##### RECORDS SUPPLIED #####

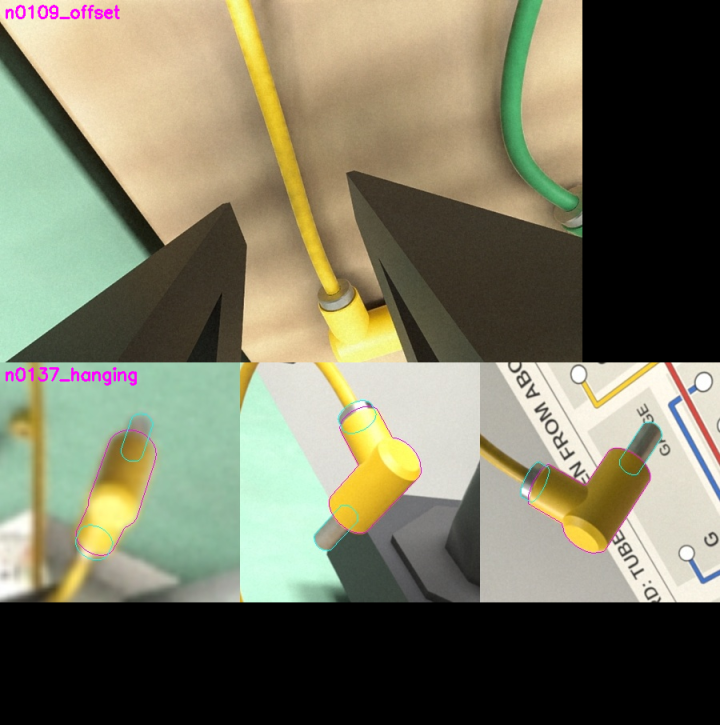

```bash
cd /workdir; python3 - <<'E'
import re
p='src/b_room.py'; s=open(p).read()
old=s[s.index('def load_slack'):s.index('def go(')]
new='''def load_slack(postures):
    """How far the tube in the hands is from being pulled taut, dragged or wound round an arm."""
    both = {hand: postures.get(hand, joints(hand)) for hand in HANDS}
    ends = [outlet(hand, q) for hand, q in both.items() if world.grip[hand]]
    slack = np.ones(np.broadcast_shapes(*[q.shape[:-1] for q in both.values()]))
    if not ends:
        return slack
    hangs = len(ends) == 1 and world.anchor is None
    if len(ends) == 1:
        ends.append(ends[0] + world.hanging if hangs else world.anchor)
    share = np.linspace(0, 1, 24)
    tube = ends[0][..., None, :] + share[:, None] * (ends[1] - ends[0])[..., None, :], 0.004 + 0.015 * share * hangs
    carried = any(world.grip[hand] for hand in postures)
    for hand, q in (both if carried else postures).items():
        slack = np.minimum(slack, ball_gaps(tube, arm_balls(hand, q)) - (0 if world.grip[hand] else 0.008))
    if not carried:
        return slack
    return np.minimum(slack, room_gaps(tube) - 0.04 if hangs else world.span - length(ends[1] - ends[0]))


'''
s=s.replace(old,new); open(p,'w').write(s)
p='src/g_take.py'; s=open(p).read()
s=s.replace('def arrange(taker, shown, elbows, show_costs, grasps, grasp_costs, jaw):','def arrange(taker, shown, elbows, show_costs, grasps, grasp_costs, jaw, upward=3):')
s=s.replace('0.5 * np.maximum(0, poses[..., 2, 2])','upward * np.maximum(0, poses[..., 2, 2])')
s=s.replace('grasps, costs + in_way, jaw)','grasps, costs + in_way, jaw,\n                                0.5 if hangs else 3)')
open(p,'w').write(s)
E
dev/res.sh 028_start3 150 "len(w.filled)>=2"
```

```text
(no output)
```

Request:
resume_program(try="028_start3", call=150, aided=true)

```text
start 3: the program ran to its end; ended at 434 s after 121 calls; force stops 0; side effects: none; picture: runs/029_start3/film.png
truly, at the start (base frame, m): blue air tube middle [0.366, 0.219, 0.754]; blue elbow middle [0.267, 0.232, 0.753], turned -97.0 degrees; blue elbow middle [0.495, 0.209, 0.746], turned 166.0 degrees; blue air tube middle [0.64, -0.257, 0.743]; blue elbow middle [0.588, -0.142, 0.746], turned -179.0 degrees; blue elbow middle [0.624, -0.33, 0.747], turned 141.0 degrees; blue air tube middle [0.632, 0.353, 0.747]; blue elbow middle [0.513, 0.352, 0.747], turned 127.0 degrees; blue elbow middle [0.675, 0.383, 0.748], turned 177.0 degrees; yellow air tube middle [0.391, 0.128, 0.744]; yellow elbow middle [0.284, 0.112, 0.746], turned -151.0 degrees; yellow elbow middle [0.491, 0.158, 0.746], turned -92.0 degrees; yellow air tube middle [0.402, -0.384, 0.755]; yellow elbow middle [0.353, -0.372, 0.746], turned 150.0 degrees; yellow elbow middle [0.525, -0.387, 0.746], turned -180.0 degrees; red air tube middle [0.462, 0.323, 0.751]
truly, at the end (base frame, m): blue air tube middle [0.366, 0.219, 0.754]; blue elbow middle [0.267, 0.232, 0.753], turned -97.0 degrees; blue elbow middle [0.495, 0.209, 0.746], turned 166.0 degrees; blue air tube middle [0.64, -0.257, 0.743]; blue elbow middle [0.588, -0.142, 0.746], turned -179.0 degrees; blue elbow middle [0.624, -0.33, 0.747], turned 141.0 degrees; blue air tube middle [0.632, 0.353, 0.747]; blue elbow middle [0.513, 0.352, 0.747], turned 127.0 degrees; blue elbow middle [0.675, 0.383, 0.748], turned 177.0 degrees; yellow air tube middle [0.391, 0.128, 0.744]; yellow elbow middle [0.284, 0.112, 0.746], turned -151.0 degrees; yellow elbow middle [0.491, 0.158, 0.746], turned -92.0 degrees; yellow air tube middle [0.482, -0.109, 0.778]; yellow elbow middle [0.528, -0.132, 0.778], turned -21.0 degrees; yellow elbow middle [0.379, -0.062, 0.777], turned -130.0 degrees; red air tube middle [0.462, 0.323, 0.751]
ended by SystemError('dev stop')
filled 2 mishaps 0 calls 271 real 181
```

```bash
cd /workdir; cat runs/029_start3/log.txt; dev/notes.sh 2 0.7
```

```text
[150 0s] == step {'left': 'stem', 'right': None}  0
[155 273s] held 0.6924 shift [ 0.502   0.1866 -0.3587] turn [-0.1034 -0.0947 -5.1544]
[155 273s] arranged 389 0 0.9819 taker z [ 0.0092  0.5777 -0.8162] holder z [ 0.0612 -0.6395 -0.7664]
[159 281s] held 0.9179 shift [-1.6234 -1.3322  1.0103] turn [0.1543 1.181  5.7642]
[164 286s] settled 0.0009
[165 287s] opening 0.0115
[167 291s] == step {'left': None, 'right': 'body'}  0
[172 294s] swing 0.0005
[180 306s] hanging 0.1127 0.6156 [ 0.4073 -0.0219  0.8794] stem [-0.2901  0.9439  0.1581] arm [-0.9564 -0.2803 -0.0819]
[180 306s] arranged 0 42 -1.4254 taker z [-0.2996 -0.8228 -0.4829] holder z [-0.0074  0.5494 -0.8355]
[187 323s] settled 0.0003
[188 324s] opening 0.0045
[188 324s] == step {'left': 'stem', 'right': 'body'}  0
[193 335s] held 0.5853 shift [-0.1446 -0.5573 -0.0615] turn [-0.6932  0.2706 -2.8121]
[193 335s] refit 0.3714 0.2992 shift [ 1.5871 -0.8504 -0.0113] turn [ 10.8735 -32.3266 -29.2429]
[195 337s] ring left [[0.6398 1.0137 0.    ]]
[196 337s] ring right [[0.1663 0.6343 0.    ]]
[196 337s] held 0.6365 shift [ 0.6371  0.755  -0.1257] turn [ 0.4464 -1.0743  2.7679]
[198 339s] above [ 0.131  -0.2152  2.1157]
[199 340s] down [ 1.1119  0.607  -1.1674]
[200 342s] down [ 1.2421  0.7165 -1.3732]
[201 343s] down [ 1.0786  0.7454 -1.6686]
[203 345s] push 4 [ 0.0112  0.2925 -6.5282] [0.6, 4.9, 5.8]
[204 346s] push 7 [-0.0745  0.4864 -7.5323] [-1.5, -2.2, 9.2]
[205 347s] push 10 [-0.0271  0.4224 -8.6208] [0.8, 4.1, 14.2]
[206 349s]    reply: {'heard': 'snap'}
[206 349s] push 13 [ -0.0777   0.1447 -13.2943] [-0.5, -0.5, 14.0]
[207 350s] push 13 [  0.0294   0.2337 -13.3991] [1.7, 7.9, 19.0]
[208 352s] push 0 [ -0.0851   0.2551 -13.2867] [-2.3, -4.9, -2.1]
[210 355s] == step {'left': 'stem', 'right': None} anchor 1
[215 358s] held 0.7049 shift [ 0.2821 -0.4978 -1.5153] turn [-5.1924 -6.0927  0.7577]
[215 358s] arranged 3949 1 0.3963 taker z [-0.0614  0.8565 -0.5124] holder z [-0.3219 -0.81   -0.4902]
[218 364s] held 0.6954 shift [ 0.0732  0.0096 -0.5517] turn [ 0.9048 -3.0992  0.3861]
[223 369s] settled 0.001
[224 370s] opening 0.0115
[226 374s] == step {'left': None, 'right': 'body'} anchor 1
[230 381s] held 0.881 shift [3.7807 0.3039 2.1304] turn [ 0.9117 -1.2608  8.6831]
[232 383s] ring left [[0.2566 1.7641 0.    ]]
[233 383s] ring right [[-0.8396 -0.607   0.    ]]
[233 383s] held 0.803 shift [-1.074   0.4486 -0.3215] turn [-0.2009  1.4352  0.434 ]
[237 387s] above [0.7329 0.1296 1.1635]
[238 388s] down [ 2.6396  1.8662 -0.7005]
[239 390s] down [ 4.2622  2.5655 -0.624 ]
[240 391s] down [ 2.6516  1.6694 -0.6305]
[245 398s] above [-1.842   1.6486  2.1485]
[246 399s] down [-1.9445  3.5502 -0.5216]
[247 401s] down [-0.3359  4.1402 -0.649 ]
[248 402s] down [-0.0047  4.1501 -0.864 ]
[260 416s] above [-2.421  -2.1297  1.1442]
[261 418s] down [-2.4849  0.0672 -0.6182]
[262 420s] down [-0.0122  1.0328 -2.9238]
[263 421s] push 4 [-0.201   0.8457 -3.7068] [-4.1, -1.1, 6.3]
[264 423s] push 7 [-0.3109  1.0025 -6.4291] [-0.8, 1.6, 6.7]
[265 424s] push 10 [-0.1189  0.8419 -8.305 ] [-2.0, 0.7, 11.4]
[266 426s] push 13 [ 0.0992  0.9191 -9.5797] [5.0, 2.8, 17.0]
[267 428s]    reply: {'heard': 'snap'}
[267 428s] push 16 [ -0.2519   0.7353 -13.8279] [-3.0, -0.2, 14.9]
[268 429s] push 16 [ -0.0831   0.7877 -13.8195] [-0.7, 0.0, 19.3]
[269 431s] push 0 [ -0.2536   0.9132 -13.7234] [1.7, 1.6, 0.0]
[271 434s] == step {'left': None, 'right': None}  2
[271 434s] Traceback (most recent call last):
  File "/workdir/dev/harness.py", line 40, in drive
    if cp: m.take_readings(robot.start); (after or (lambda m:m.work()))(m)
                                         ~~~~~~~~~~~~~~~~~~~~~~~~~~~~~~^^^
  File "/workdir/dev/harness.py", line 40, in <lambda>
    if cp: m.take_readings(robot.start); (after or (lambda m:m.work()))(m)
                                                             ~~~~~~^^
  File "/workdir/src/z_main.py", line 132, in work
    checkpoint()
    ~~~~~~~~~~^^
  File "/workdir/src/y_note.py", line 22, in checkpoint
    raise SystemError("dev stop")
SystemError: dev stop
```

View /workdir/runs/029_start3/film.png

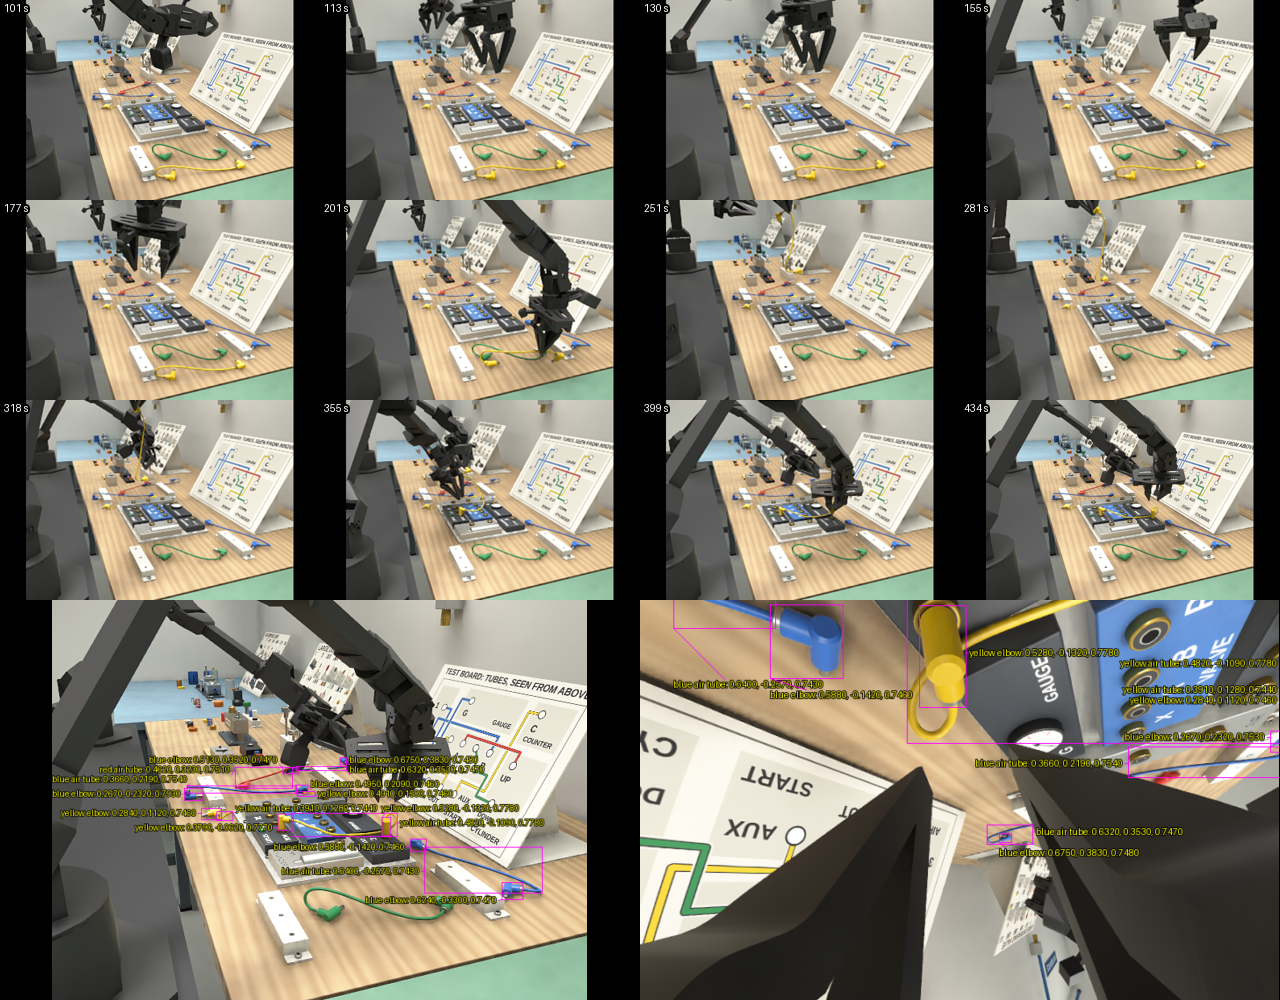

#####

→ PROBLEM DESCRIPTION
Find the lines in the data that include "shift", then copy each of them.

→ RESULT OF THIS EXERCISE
[155 273s] held 0.6924 shift [ 0.502   0.1866 -0.3587] turn [-0.1034 -0.0947 -5.1544]
[159 281s] held 0.9179 shift [-1.6234 -1.3322  1.0103] turn [0.1543 1.181  5.7642]
[193 335s] held 0.5853 shift [-0.1446 -0.5573 -0.0615] turn [-0.6932  0.2706 -2.8121]
[193 335s] refit 0.3714 0.2992 shift [ 1.5871 -0.8504 -0.0113] turn [ 10.8735 -32.3266 -29.2429]
[196 337s] held 0.6365 shift [ 0.6371  0.755  -0.1257] turn [ 0.4464 -1.0743  2.7679]
[215 358s] held 0.7049 shift [ 0.2821 -0.4978 -1.5153] turn [-5.1924 -6.0927  0.7577]
[218 364s] held 0.6954 shift [ 0.0732  0.0096 -0.5517] turn [ 0.9048 -3.0992  0.3861]
[230 381s] held 0.881 shift [3.7807 0.3039 2.1304] turn [ 0.9117 -1.2608  8.6831]
[233 383s] held 0.803 shift [-1.074   0.4486 -0.3215] turn [-0.2009  1.4352  0.434 ]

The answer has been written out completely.